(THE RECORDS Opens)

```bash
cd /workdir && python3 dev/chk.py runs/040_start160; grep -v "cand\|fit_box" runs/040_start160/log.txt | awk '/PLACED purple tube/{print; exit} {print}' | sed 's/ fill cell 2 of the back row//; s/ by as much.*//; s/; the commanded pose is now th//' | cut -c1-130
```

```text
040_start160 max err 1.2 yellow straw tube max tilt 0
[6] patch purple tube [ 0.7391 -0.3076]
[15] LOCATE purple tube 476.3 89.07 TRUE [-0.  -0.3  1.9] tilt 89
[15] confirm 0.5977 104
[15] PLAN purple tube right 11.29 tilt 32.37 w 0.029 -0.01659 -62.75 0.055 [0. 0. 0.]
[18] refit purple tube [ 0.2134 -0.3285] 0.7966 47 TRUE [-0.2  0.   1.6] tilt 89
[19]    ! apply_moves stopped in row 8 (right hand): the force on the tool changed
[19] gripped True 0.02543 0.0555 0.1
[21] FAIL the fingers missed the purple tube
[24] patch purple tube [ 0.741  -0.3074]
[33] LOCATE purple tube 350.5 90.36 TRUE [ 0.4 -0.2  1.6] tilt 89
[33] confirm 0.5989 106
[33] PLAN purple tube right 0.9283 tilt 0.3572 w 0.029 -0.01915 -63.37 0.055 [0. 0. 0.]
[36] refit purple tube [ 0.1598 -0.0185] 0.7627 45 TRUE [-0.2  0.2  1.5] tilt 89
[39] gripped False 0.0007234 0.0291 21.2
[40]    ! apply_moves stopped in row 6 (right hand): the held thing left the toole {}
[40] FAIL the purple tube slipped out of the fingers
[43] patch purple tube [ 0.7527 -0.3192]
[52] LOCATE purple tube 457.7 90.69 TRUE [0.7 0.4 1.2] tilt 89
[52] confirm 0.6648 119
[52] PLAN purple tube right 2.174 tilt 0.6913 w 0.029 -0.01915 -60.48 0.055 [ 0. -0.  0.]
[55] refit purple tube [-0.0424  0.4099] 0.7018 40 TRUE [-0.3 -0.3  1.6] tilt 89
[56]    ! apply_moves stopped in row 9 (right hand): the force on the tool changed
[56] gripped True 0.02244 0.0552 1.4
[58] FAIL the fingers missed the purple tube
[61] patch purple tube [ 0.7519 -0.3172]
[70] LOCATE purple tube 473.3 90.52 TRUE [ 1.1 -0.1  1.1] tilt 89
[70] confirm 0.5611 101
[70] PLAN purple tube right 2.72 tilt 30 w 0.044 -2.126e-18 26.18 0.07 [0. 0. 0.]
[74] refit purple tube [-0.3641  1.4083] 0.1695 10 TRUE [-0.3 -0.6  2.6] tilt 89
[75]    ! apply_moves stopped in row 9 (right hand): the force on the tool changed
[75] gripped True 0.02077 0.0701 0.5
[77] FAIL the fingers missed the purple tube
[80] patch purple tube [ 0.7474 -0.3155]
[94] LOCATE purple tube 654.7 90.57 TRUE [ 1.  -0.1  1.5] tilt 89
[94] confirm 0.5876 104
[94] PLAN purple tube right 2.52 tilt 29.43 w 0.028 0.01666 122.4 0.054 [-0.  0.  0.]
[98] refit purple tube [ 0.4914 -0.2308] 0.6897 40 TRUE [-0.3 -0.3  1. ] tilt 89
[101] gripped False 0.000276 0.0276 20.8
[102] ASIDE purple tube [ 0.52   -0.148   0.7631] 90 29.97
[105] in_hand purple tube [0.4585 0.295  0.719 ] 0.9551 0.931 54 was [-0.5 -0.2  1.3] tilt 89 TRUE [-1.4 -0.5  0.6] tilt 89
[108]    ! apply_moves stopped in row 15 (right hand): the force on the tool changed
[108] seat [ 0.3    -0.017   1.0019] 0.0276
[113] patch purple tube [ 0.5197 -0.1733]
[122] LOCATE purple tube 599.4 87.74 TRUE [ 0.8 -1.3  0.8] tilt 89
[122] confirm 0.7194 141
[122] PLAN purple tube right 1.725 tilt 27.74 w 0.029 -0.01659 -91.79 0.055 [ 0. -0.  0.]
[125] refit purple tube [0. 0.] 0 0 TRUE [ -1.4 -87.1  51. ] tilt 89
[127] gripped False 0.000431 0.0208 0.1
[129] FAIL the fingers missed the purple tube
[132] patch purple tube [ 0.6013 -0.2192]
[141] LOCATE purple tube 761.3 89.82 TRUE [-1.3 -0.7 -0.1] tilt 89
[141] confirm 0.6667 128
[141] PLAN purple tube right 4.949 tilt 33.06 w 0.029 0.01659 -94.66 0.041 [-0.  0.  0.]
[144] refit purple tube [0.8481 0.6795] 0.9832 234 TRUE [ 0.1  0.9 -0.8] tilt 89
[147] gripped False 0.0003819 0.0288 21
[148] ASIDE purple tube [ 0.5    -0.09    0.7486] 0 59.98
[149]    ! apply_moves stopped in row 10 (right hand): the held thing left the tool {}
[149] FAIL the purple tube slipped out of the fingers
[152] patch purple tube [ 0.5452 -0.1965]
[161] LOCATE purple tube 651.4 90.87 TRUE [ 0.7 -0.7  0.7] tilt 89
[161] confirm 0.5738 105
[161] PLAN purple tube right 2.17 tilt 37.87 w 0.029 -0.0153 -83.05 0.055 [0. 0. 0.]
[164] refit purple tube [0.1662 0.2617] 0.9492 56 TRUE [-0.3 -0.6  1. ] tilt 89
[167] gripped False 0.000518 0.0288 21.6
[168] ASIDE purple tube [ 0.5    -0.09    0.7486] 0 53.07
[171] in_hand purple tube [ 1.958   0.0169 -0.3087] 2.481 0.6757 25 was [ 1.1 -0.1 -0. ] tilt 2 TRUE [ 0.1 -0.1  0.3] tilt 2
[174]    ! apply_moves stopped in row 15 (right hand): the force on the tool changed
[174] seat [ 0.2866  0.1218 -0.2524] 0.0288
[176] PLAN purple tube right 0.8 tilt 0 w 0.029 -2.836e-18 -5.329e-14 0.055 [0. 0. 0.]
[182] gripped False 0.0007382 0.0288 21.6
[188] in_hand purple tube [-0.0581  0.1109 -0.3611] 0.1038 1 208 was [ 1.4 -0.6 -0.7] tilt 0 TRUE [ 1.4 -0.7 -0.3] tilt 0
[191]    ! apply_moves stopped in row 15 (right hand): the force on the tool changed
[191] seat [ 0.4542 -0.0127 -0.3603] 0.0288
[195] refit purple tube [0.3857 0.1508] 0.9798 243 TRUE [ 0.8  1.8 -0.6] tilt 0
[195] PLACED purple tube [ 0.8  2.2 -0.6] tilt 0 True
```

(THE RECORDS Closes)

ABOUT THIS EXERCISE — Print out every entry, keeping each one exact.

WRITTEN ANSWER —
```bash
cd /workdir && python3 dev/chk.py runs/040_start160; grep -v "cand\|fit_box" runs/040_start160/log.txt | awk '/PLACED purple tube/{print; exit} {print}' | sed 's/ fill cell 2 of the back row//; s/ by as much.*//; s/; the commanded pose is now th//' | cut -c1-130
```

```text
040_start160 max err 1.2 yellow straw tube max tilt 0
[6] patch purple tube [ 0.7391 -0.3076]
[15] LOCATE purple tube 476.3 89.07 TRUE [-0.  -0.3  1.9] tilt 89
[15] confirm 0.5977 104
[15] PLAN purple tube right 11.29 tilt 32.37 w 0.029 -0.01659 -62.75 0.055 [0. 0. 0.]
[18] refit purple tube [ 0.2134 -0.3285] 0.7966 47 TRUE [-0.2  0.   1.6] tilt 89
[19]    ! apply_moves stopped in row 8 (right hand): the force on the tool changed
[19] gripped True 0.02543 0.0555 0.1
[21] FAIL the fingers missed the purple tube
[24] patch purple tube [ 0.741  -0.3074]
[33] LOCATE purple tube 350.5 90.36 TRUE [ 0.4 -0.2  1.6] tilt 89
[33] confirm 0.5989 106
[33] PLAN purple tube right 0.9283 tilt 0.3572 w 0.029 -0.01915 -63.37 0.055 [0. 0. 0.]
[36] refit purple tube [ 0.1598 -0.0185] 0.7627 45 TRUE [-0.2  0.2  1.5] tilt 89
[39] gripped False 0.0007234 0.0291 21.2
[40]    ! apply_moves stopped in row 6 (right hand): the held thing left the toole {}
[40] FAIL the purple tube slipped out of the fingers
[43] patch purple tube [ 0.7527 -0.3192]
[52] LOCATE purple tube 457.7 90.69 TRUE [0.7 0.4 1.2] tilt 89
[52] confirm 0.6648 119
[52] PLAN purple tube right 2.174 tilt 0.6913 w 0.029 -0.01915 -60.48 0.055 [ 0. -0.  0.]
[55] refit purple tube [-0.0424  0.4099] 0.7018 40 TRUE [-0.3 -0.3  1.6] tilt 89
[56]    ! apply_moves stopped in row 9 (right hand): the force on the tool changed
[56] gripped True 0.02244 0.0552 1.4
[58] FAIL the fingers missed the purple tube
[61] patch purple tube [ 0.7519 -0.3172]
[70] LOCATE purple tube 473.3 90.52 TRUE [ 1.1 -0.1  1.1] tilt 89
[70] confirm 0.5611 101
[70] PLAN purple tube right 2.72 tilt 30 w 0.044 -2.126e-18 26.18 0.07 [0. 0. 0.]
[74] refit purple tube [-0.3641  1.4083] 0.1695 10 TRUE [-0.3 -0.6  2.6] tilt 89
[75]    ! apply_moves stopped in row 9 (right hand): the force on the tool changed
[75] gripped True 0.02077 0.0701 0.5
[77] FAIL the fingers missed the purple tube
[80] patch purple tube [ 0.7474 -0.3155]
[94] LOCATE purple tube 654.7 90.57 TRUE [ 1.  -0.1  1.5] tilt 89
[94] confirm 0.5876 104
[94] PLAN purple tube right 2.52 tilt 29.43 w 0.028 0.01666 122.4 0.054 [-0.  0.  0.]
[98] refit purple tube [ 0.4914 -0.2308] 0.6897 40 TRUE [-0.3 -0.3  1. ] tilt 89
[101] gripped False 0.000276 0.0276 20.8
[102] ASIDE purple tube [ 0.52   -0.148   0.7631] 90 29.97
[105] in_hand purple tube [0.4585 0.295  0.719 ] 0.9551 0.931 54 was [-0.5 -0.2  1.3] tilt 89 TRUE [-1.4 -0.5  0.6] tilt 89
[108]    ! apply_moves stopped in row 15 (right hand): the force on the tool changed
[108] seat [ 0.3    -0.017   1.0019] 0.0276
[113] patch purple tube [ 0.5197 -0.1733]
[122] LOCATE purple tube 599.4 87.74 TRUE [ 0.8 -1.3  0.8] tilt 89
[122] confirm 0.7194 141
[122] PLAN purple tube right 1.725 tilt 27.74 w 0.029 -0.01659 -91.79 0.055 [ 0. -0.  0.]
[125] refit purple tube [0. 0.] 0 0 TRUE [ -1.4 -87.1  51. ] tilt 89
[127] gripped False 0.000431 0.0208 0.1
[129] FAIL the fingers missed the purple tube
[132] patch purple tube [ 0.6013 -0.2192]
[141] LOCATE purple tube 761.3 89.82 TRUE [-1.3 -0.7 -0.1] tilt 89
[141] confirm 0.6667 128
[141] PLAN purple tube right 4.949 tilt 33.06 w 0.029 0.01659 -94.66 0.041 [-0.  0.  0.]
[144] refit purple tube [0.8481 0.6795] 0.9832 234 TRUE [ 0.1  0.9 -0.8] tilt 89
[147] gripped False 0.0003819 0.0288 21
[148] ASIDE purple tube [ 0.5    -0.09    0.7486] 0 59.98
[149]    ! apply_moves stopped in row 10 (right hand): the held thing left the tool {}
[149] FAIL the purple tube slipped out of the fingers
[152] patch purple tube [ 0.5452 -0.1965]
[161] LOCATE purple tube 651.4 90.87 TRUE [ 0.7 -0.7  0.7] tilt 89
[161] confirm 0.5738 105
[161] PLAN purple tube right 2.17 tilt 37.87 w 0.029 -0.0153 -83.05 0.055 [0. 0. 0.]
[164] refit purple tube [0.1662 0.2617] 0.9492 56 TRUE [-0.3 -0.6  1. ] tilt 89
[167] gripped False 0.000518 0.0288 21.6
[168] ASIDE purple tube [ 0.5    -0.09    0.7486] 0 53.07
[171] in_hand purple tube [ 1.958   0.0169 -0.3087] 2.481 0.6757 25 was [ 1.1 -0.1 -0. ] tilt 2 TRUE [ 0.1 -0.1  0.3] tilt 2
[174]    ! apply_moves stopped in row 15 (right hand): the force on the tool changed
[174] seat [ 0.2866  0.1218 -0.2524] 0.0288
[176] PLAN purple tube right 0.8 tilt 0 w 0.029 -2.836e-18 -5.329e-14 0.055 [0. 0. 0.]
[182] gripped False 0.0007382 0.0288 21.6
[188] in_hand purple tube [-0.0581  0.1109 -0.3611] 0.1038 1 208 was [ 1.4 -0.6 -0.7] tilt 0 TRUE [ 1.4 -0.7 -0.3] tilt 0
[191]    ! apply_moves stopped in row 15 (right hand): the force on the tool changed
[191] seat [ 0.4542 -0.0127 -0.3603] 0.0288
[195] refit purple tube [0.3857 0.1508] 0.9798 243 TRUE [ 0.8  1.8 -0.6] tilt 0
[195] PLACED purple tube [ 0.8  2.2 -0.6] tilt 0 True
```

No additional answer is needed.